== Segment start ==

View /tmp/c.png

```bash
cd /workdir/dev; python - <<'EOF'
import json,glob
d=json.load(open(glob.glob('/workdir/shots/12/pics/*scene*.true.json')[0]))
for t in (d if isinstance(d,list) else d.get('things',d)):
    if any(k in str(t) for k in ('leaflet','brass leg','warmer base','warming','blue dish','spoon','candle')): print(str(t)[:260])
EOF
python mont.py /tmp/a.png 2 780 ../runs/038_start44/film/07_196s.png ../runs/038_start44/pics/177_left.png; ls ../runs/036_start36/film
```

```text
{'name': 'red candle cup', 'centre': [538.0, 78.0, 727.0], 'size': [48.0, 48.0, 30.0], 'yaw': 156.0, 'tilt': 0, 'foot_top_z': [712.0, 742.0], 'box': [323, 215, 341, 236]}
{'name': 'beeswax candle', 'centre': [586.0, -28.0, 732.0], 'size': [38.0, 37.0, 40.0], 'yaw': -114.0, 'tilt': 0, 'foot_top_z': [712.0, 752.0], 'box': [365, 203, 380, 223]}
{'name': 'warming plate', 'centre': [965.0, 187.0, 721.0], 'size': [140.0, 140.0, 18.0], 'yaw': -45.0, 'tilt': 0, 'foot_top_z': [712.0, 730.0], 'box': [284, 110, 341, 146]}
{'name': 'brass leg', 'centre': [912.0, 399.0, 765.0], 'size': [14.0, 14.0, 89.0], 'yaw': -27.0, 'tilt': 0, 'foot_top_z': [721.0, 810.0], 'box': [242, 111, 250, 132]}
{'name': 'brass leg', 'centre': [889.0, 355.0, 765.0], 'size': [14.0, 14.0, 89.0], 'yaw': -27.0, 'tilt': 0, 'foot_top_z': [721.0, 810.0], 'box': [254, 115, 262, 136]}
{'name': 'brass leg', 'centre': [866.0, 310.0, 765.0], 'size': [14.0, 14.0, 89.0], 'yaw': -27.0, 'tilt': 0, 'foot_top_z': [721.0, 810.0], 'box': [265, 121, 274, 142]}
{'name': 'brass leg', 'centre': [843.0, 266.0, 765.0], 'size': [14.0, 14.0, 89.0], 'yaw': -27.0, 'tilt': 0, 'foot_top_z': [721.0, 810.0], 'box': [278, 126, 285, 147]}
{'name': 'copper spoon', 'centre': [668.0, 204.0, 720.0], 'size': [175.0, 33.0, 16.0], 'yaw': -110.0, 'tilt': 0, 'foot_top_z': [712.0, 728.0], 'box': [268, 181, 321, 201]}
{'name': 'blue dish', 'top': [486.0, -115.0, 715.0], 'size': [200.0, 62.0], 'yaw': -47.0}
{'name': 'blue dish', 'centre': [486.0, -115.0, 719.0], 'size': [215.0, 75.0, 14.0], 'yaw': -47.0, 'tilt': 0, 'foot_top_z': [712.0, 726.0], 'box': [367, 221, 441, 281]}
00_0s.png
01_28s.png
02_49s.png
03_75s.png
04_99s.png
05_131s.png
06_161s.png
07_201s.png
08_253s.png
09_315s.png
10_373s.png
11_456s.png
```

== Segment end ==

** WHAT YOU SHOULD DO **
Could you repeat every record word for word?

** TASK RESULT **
View /tmp/c.png

```bash
cd /workdir/dev; python - <<'EOF'
import json,glob
d=json.load(open(glob.glob('/workdir/shots/12/pics/*scene*.true.json')[0]))
for t in (d if isinstance(d,list) else d.get('things',d)):
    if any(k in str(t) for k in ('leaflet','brass leg','warmer base','warming','blue dish','spoon','candle')): print(str(t)[:260])
EOF
python mont.py /tmp/a.png 2 780 ../runs/038_start44/film/07_196s.png ../runs/038_start44/pics/177_left.png; ls ../runs/036_start36/film
```

```text
{'name': 'red candle cup', 'centre': [538.0, 78.0, 727.0], 'size': [48.0, 48.0, 30.0], 'yaw': 156.0, 'tilt': 0, 'foot_top_z': [712.0, 742.0], 'box': [323, 215, 341, 236]}
{'name': 'beeswax candle', 'centre': [586.0, -28.0, 732.0], 'size': [38.0, 37.0, 40.0], 'yaw': -114.0, 'tilt': 0, 'foot_top_z': [712.0, 752.0], 'box': [365, 203, 380, 223]}
{'name': 'warming plate', 'centre': [965.0, 187.0, 721.0], 'size': [140.0, 140.0, 18.0], 'yaw': -45.0, 'tilt': 0, 'foot_top_z': [712.0, 730.0], 'box': [284, 110, 341, 146]}
{'name': 'brass leg', 'centre': [912.0, 399.0, 765.0], 'size': [14.0, 14.0, 89.0], 'yaw': -27.0, 'tilt': 0, 'foot_top_z': [721.0, 810.0], 'box': [242, 111, 250, 132]}
{'name': 'brass leg', 'centre': [889.0, 355.0, 765.0], 'size': [14.0, 14.0, 89.0], 'yaw': -27.0, 'tilt': 0, 'foot_top_z': [721.0, 810.0], 'box': [254, 115, 262, 136]}
{'name': 'brass leg', 'centre': [866.0, 310.0, 765.0], 'size': [14.0, 14.0, 89.0], 'yaw': -27.0, 'tilt': 0, 'foot_top_z': [721.0, 810.0], 'box': [265, 121, 274, 142]}
{'name': 'brass leg', 'centre': [843.0, 266.0, 765.0], 'size': [14.0, 14.0, 89.0], 'yaw': -27.0, 'tilt': 0, 'foot_top_z': [721.0, 810.0], 'box': [278, 126, 285, 147]}
{'name': 'copper spoon', 'centre': [668.0, 204.0, 720.0], 'size': [175.0, 33.0, 16.0], 'yaw': -110.0, 'tilt': 0, 'foot_top_z': [712.0, 728.0], 'box': [268, 181, 321, 201]}
{'name': 'blue dish', 'top': [486.0, -115.0, 715.0], 'size': [200.0, 62.0], 'yaw': -47.0}
{'name': 'blue dish', 'centre': [486.0, -115.0, 719.0], 'size': [215.0, 75.0, 14.0], 'yaw': -47.0, 'tilt': 0, 'foot_top_z': [712.0, 726.0], 'box': [367, 221, 441, 281]}
00_0s.png
01_28s.png
02_49s.png
03_75s.png
04_99s.png
05_131s.png
06_161s.png
07_201s.png
08_253s.png
09_315s.png
10_373s.png
11_456s.png
```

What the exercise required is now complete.